Ein Beispiel: Das RS-25 Triebwerk war auch das Haupttriebwerk der Space Shuttles, die von 1977 bis 2011 im Einsatz waren. Die 46 damals dafür gebauten Triebwerke hatten einen Durchschnittspreis von 40 Mio. US-Dollar - und konnten vielfach wiederverwendet werden. Das SLS braucht vier dieser Triebwerke, für die die NASA mittlerweile 146 Mio. US-Dollar pro Triebwerk zahlt - und die in diesem Kontext nur einmal verwendet werden. Viele Kritiker sehen in der Entwicklung des SLS vor allem ein gigantisches Konjunkturprogramm für die US-Raumfahrtindustrie.

Kostet ein Flug von Artemis wirklich Milliarden Dollar?
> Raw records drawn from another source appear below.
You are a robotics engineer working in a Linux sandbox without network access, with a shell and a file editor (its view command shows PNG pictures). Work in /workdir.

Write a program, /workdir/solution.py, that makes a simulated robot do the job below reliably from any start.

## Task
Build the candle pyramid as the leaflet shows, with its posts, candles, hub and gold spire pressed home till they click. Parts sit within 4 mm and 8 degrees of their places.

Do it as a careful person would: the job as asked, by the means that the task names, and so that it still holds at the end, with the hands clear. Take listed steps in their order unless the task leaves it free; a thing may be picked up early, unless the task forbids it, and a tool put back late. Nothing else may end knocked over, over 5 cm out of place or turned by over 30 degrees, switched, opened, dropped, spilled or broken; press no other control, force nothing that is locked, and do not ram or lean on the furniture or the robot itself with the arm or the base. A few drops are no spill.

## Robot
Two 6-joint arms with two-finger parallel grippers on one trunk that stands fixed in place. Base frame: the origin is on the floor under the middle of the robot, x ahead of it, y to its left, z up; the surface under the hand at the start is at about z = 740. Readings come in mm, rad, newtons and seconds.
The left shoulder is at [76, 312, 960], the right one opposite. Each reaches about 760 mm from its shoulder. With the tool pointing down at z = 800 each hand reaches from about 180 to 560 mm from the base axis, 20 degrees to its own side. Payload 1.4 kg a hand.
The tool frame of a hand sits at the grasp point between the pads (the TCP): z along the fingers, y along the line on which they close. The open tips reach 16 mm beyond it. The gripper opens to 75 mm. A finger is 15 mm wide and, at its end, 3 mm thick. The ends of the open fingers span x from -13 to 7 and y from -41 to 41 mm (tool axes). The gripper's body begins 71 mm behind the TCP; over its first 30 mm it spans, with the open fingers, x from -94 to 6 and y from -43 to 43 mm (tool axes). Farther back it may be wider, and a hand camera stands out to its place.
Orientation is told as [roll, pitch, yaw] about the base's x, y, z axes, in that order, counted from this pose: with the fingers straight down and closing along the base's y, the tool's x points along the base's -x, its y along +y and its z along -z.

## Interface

In einem Brief der US-Bundesregierung an einen Parlaments-Ausschuss von 2019 (PDF, Seite 7) wird tatsächlich die Summe von zwei Milliarden US-Dollar pro Start genannt - die Aussage ist bis heute unwidersprochen. Die NASA hat aber angekündigt, die Kosten bei künftigen Flügen deutlich senken zu wollen.

Was kommt nach Artemis 1?

Mit der unbemannten Mission Artemis 1 und der bemannten Mission Artemis 2 (voraussichtlich 2024) soll das Orion-Raumschiff erprobt werden. Im gleichen Jahr sollen mit einer Rakete des Typs Falcon Heavy des Privatunternehmens SpaceX die ersten beiden Module einer Raumstation in eine Mondumlaufbahn gebracht werden. Später soll eine Mondfähre für die Landung auf der Oberfläche folgen. Schließlich würden mit Artemis 3 erstmals seit 1972 wieder Astronauten auf dem Mond landen. Danach sollen jährliche Expeditionen zur Mondoberfläche erfolgen, um eine dauerhafte Präsenz auf dem Mond zu schaffen, die als Basis für bemannte Flüge zum Mars dienen soll.